Author: Tunku Varadarajan
Publication: The Wall Street Journal
Date: September 18, 2003
Bernard-Henri Lévy's "Who
Killed Daniel Pearl?"
The jacket of "Who Killed Daniel
Pearl?" describes the author, Bernard-Henri Lévy, as "France's leading
philosopher." This may well be true, but such a claim could have the effect,
among non-French readers, of prompting more doubt than trust. And yet I
commend this book. Although written by a philosophe who is given--irrepressibly--to
bouts of navel-gazing, it is not a philosophy book. If it were, then he
could be said to have invented a genre: "forensic philosophy."
Mr. Lévy is better described
here as a forensic fabulist, who weaves his tale by extrapolating vigorously
from hard information gathered from the Pakistani police, Indian intelligence
and his own painstaking research. Sometimes his flights are so undisciplined
as to be flights of fancy, in which he leaves the zone that might properly
be called extrapolation and enters the sphere of pure imagination. This
imparts to his book a lurid, haut-tabloid quality.
An example is his description, as
if through Daniel Pearl's own eyes, of Pearl's decapitation. Another is
his conviction that Pearl--The Wall Street Journal reporter who was murdered
in Karachi, Pakistan, in January 2002--was killed not because, as an American
and a Jew, he was a perfect symbolic target for terrorists wishing to intimidate
the West but because he'd stumbled upon details of Pakistan's involvement
in a terrorist "dirty" bomb. (It should be said that his editors, in constant
contact with him, knew nothing of such a discovery--and, given Journal
practice, he'd certainly have told them if he had such news.) The problem
is not whether Pearl did so stumble--who can know what he found? And who
can now know? It is, rather, that Mr. Lévy's conclusions can sometimes
seem greater than the sum of their parts.

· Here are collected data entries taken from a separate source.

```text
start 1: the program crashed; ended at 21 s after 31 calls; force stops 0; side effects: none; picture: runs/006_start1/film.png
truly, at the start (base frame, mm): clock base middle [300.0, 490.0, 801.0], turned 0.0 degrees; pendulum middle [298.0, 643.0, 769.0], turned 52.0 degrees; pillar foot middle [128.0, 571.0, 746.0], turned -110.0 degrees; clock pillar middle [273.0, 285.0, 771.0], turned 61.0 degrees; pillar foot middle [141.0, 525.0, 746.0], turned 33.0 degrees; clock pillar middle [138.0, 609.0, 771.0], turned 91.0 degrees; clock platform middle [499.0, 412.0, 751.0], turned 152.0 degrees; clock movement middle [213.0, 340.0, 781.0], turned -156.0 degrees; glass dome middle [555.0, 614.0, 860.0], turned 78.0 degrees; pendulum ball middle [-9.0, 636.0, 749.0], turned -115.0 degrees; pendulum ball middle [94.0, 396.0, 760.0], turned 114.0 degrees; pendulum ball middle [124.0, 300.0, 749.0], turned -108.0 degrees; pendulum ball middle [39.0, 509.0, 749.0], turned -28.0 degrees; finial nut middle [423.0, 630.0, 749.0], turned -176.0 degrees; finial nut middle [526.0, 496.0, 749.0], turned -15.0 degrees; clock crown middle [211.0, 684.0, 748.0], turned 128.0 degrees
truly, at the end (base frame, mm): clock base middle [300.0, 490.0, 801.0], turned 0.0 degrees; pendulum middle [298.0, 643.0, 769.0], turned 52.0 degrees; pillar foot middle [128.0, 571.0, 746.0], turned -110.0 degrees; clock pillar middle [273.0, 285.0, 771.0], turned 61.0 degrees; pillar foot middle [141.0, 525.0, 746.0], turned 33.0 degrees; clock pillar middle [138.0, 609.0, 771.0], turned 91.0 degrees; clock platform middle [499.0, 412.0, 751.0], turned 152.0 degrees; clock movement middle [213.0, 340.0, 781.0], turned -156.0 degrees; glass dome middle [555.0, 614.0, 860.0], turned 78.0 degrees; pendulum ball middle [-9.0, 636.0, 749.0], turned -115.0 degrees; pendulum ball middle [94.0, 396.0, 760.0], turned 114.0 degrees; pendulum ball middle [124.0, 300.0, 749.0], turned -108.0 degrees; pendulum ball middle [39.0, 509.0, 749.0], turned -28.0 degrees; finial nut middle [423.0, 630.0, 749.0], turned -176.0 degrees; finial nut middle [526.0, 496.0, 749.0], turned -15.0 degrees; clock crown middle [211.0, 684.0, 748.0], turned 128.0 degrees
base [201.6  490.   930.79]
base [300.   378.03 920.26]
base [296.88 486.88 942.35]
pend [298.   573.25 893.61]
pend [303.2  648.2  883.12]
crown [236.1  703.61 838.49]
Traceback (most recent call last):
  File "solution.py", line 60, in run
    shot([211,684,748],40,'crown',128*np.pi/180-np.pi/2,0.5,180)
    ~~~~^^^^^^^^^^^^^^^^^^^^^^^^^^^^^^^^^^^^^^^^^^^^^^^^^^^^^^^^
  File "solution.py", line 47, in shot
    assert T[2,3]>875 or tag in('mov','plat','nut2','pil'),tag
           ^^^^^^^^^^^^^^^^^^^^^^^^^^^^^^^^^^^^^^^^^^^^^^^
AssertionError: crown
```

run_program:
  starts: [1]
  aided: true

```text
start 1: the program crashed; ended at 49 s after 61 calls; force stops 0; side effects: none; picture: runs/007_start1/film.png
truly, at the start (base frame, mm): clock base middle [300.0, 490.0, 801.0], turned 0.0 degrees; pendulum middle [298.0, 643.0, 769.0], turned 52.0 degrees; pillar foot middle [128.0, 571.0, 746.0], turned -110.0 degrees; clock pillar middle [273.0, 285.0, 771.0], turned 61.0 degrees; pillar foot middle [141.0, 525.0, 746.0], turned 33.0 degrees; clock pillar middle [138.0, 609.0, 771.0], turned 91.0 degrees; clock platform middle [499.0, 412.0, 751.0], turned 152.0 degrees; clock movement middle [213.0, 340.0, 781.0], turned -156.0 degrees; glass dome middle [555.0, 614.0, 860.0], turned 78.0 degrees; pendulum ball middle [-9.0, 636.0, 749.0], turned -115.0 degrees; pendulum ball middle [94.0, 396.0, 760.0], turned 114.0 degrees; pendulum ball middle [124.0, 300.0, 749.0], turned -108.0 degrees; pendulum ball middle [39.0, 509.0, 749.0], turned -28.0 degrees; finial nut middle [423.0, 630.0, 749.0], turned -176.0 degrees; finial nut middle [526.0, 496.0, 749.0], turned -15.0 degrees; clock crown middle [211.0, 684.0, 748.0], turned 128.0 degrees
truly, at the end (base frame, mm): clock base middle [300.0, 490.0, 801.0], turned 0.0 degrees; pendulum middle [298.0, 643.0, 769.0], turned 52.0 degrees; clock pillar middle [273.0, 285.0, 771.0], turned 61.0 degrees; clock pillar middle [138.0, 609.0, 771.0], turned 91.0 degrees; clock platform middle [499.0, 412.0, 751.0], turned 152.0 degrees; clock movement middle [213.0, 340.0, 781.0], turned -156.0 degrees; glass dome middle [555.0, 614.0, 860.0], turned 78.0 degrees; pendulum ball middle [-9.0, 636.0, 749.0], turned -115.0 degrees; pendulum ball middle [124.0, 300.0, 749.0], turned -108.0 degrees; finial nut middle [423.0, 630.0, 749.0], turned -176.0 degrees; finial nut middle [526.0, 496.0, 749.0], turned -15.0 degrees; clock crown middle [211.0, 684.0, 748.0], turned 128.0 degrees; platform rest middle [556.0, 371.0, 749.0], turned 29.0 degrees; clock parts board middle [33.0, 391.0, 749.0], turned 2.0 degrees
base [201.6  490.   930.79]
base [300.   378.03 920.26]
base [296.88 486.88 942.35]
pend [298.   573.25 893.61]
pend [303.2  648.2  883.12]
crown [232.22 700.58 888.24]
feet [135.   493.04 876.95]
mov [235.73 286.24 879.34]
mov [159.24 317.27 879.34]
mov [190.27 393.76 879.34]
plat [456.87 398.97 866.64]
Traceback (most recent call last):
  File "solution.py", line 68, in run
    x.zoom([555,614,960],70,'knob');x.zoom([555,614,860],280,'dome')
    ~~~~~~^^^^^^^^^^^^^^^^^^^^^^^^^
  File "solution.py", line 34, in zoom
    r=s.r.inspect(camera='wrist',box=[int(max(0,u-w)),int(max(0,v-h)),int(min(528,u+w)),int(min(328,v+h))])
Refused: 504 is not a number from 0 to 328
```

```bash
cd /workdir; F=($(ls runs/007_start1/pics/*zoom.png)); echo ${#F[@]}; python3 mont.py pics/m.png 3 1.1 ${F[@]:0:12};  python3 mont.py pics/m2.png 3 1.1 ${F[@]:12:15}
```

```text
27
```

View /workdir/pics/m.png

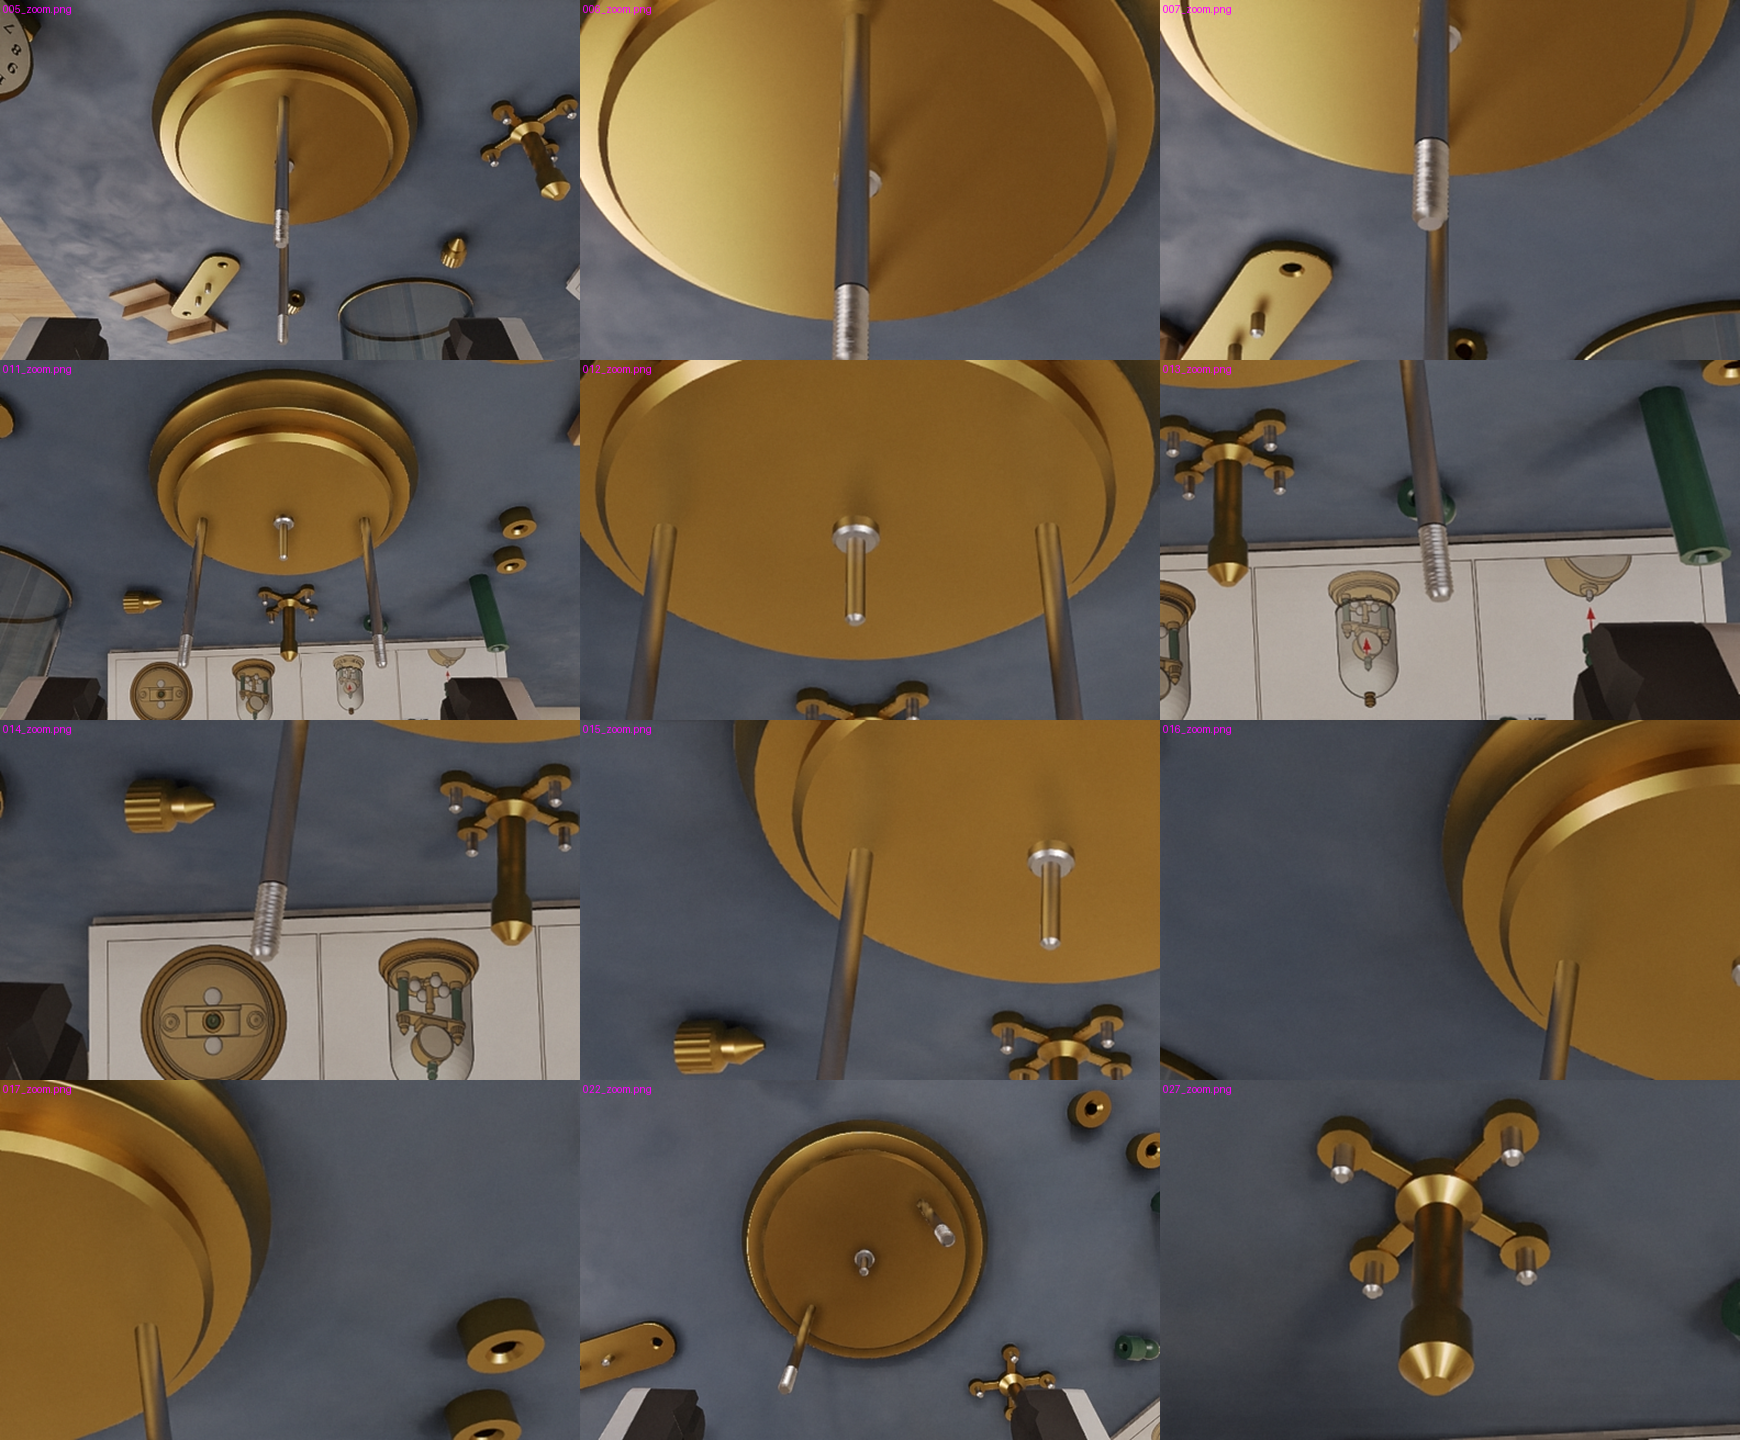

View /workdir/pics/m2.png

But at least he attempts the math.
He's one of the few to ask hard questions about Pearl's death, harder than
the questions the Pakistani investigators appear to have asked of the suspects--harder,
even, than the questions the U.S. Embassy in Islamabad was willing to ask
of the investigators. He is one of the few to explore the links between
the man convicted of Pearl's murder--Omar Sheikh--and Pakistan's Inter
Services Intelligence (ISI); and to raise questions about the links between
the ISI and al Qaeda, not just before Sept. 11, 2001, but after. These
aren't airy questions that can be dismissed--as some will try to do--as
the imaginings of a French fop. It is a fact that Gen. Mahmood Ahmed, then
head of the ISI, wired $100,000 to Mohamed Atta before 9/11 through an
intermediary. (This was reported in the Journal on Oct. 10, 2001.) So what
have we done about it? Mr. Lévy asks. What indeed?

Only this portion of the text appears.